The great land robbery
By Avirama Golan"It's hard to build, it's hard to buy, it's hard to plan and it's even hard to renovate," Prime Minister Benjamin Netanyahu said at the annual Caesarea conference last Thursday, elaborating on the difficulties of even enclosing an apartment balcony. With embarrassing superficiality, he quoted from a document drafted by the Finance Ministry for the Israel Lands Administration, entitled "The land reform - questions and answers." The document brims with rosy promises, and its purpose is clear: to obscure the unprecedented step the government is planning with regard to our rarest and most important national resource - land.
Under the guise of implementing the Gadish Committee's recommendations on the need to streamline the ILA, the government is preparing to divest itself of its own - and, even worse, the public's - sovereignty over the planning and use of land. This includes everything from the scenic landscape to the water economy to the distribution of green or agricultural lands versus crowded urban areas, center versus periphery, cities versus villages. And all this is being done hastily, via a problematic use of the Economic Arrangements Law - in defiance of a sharply worded opinion by the Knesset's legal adviser, which stated that the Arrangements Law is not the appropriate vehicle for carrying out a reform of this magnitude.
The treasury document promises that privatizing the land - in other words, transferring control of all the most expensive land in the center of the country from the ILA, meaning the state, to whomever wants to buy it - is a marvelous growth engine that will reduce home prices and, once and for all, eliminate the cumbersome planning bureaucracy.
This is a confused and misleading grab bag of claims. Housing prices in Israel are indeed high, but young couples could be aided via the construction of subsidized rental apartments, exemptions from real estate taxes and other measures. Selling expensive land in the center of the country to private entrepreneurs is actually liable to raise the price of apartments - something that has happened before. Entrepreneurs who own land generally prefer to use various means, some more legitimate than others, to enhance its value and then resell it, or to build only in their spare time. The collapse of Heftsiba ought to serve as a warning on this issue.

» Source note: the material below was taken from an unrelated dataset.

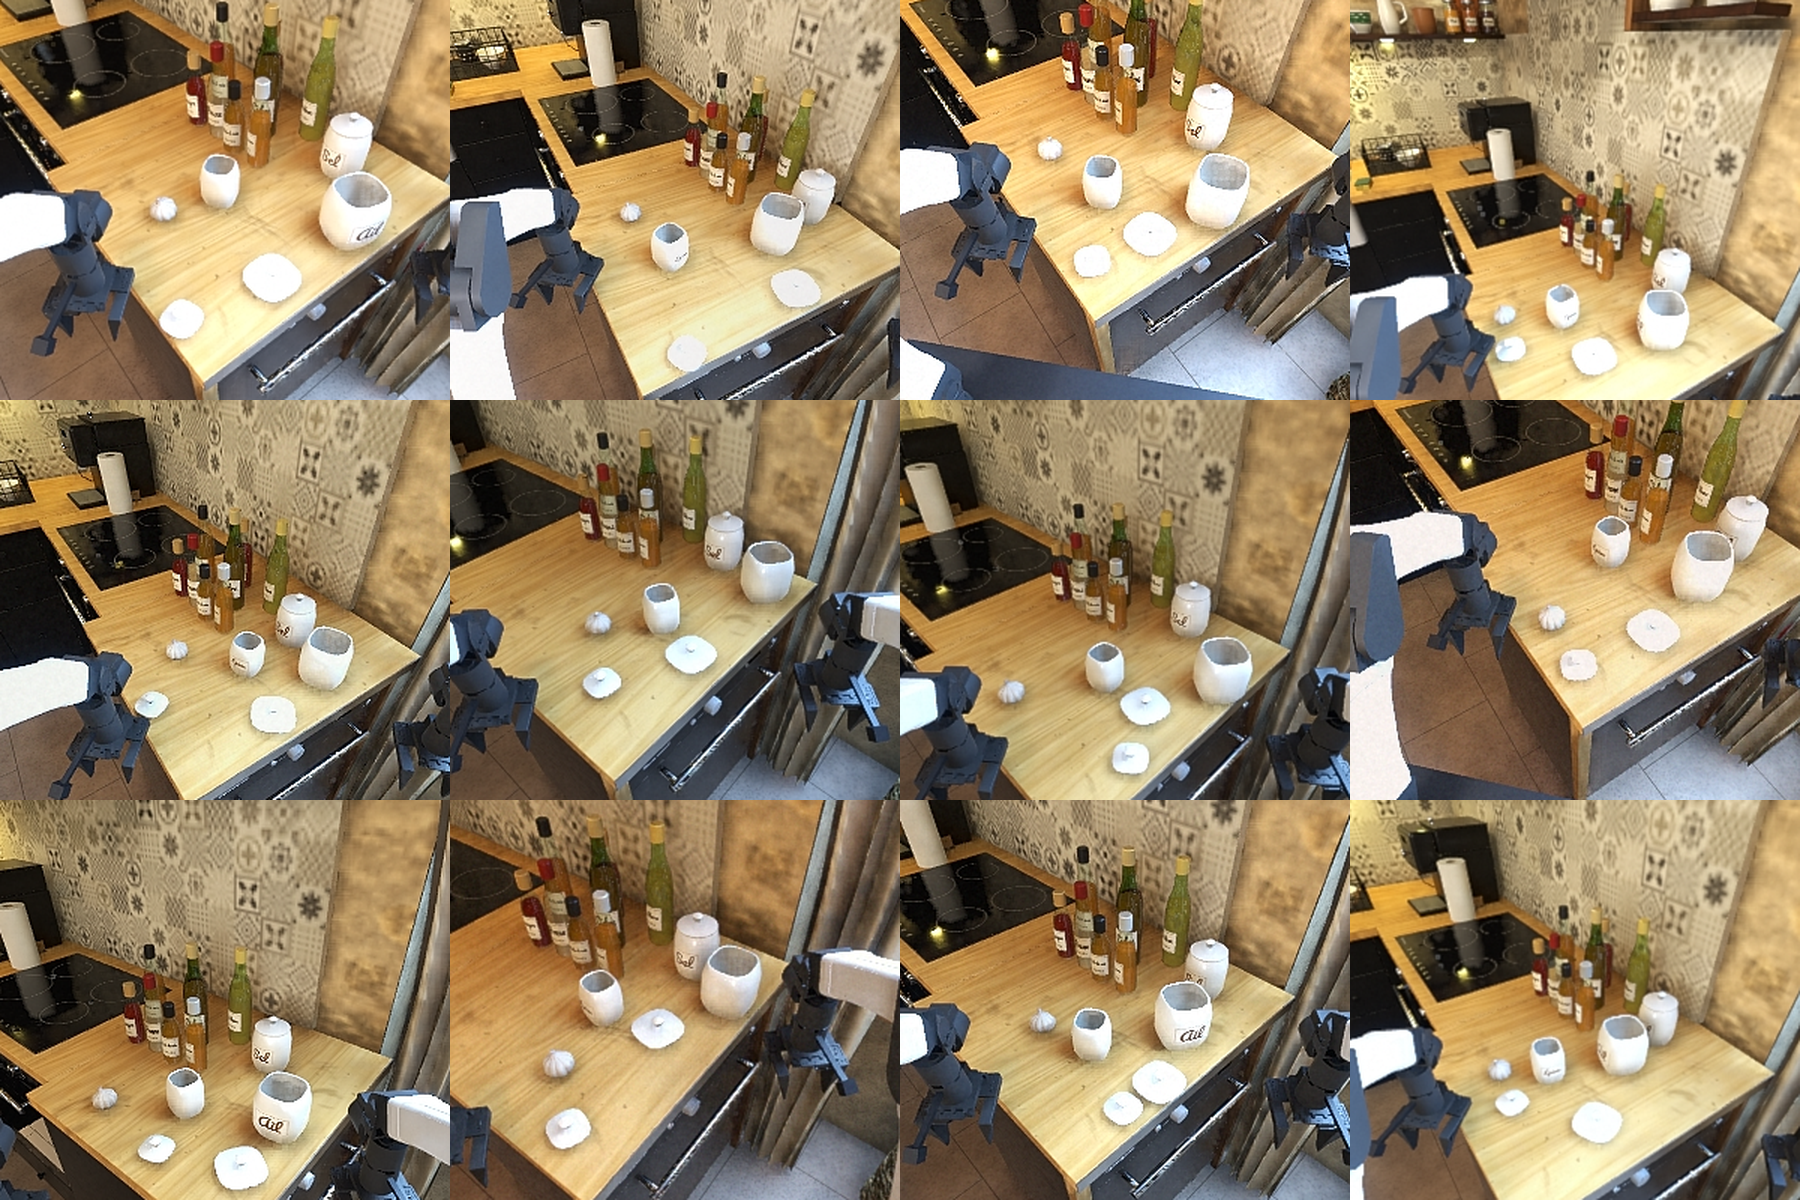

"Every leaseholder will be able to buy his apartment," the treasury promises. But an amendment passed in response to the Gadish recommendations has been enabling this since 2006. What the reform does is alter the relevant clause from "the sale of a dwelling in a high-density construction project" (meaning a leaseholder can buy his own apartment) to "the sale of real estate assets" (meaning anyone can buy any such asset). It even extends the possibilities to purchasing land for which no zoning plan exists! In other words, everyone will be able to buy as much state land as they please, obtain speedy authorization to use unzoned land and build whatever they please. Okay, not everyone. Just every one of the five wealthy tycoons who in any case buy up everything in this country.
Yet this will not apply to the Negev and the Galilee. The land there will be handed over to the Jewish National Fund, whose representatives on the ILA have already approved the reform. In these regions, where those in need of housing are mainly Arabs, the JNF will clasp the land close to the Jewish breast. But in the center, private real estate entrepreneurs will have a party at the expense of infrastructure and public needs. Anyone who does not believe this should visit the scandalous expansion that David Appel has built in Ginaton, while bypassing all those planning processes and zoning plans that the reform seeks to eliminate.
The cumbersome processes that Netanyahu complained of are even more burdensome in the countries we usually envy. It is hard to find another country where the enclosure of balconies, the glorification of ugliness and the lack of consideration for others are as rampant as they are in Israel. In New York or Amsterdam you cannot even replace a windowpane without a permit from the municipality.
Overall planning in Israel is the responsibility of one of the country's most professional agencies, the Interior Ministry's Planning Administration. The local planning committees, which are responsible for filling in the details, indeed suffer from various weaknesses, of which the most important is the dangerous involvement of politicians hungry for real estate development. But the reform will only make this problem worse because in the "Lands Authority" that will be established in place of the ILA, the sole decision-makers will be representatives of the government and the JNF (with the minister in charge of the agency even having veto rights). The agencies responsible for planning, citizens' rights, upholding the law and preserving the environment will all be left outside.
The reform will produce neither an engine nor growth, neither homes for all nor greater efficiency. Instead, it will produce anarchy in land planning, reserves and regulation, for the benefit of tycoons close to the government - and who, from now on, will also own an abundance of private property and land.
A bank whose managers have sinned can be nationalized by the government. But how can the government return lands to the public once a holiday village, a country club and a pool have already been built on them?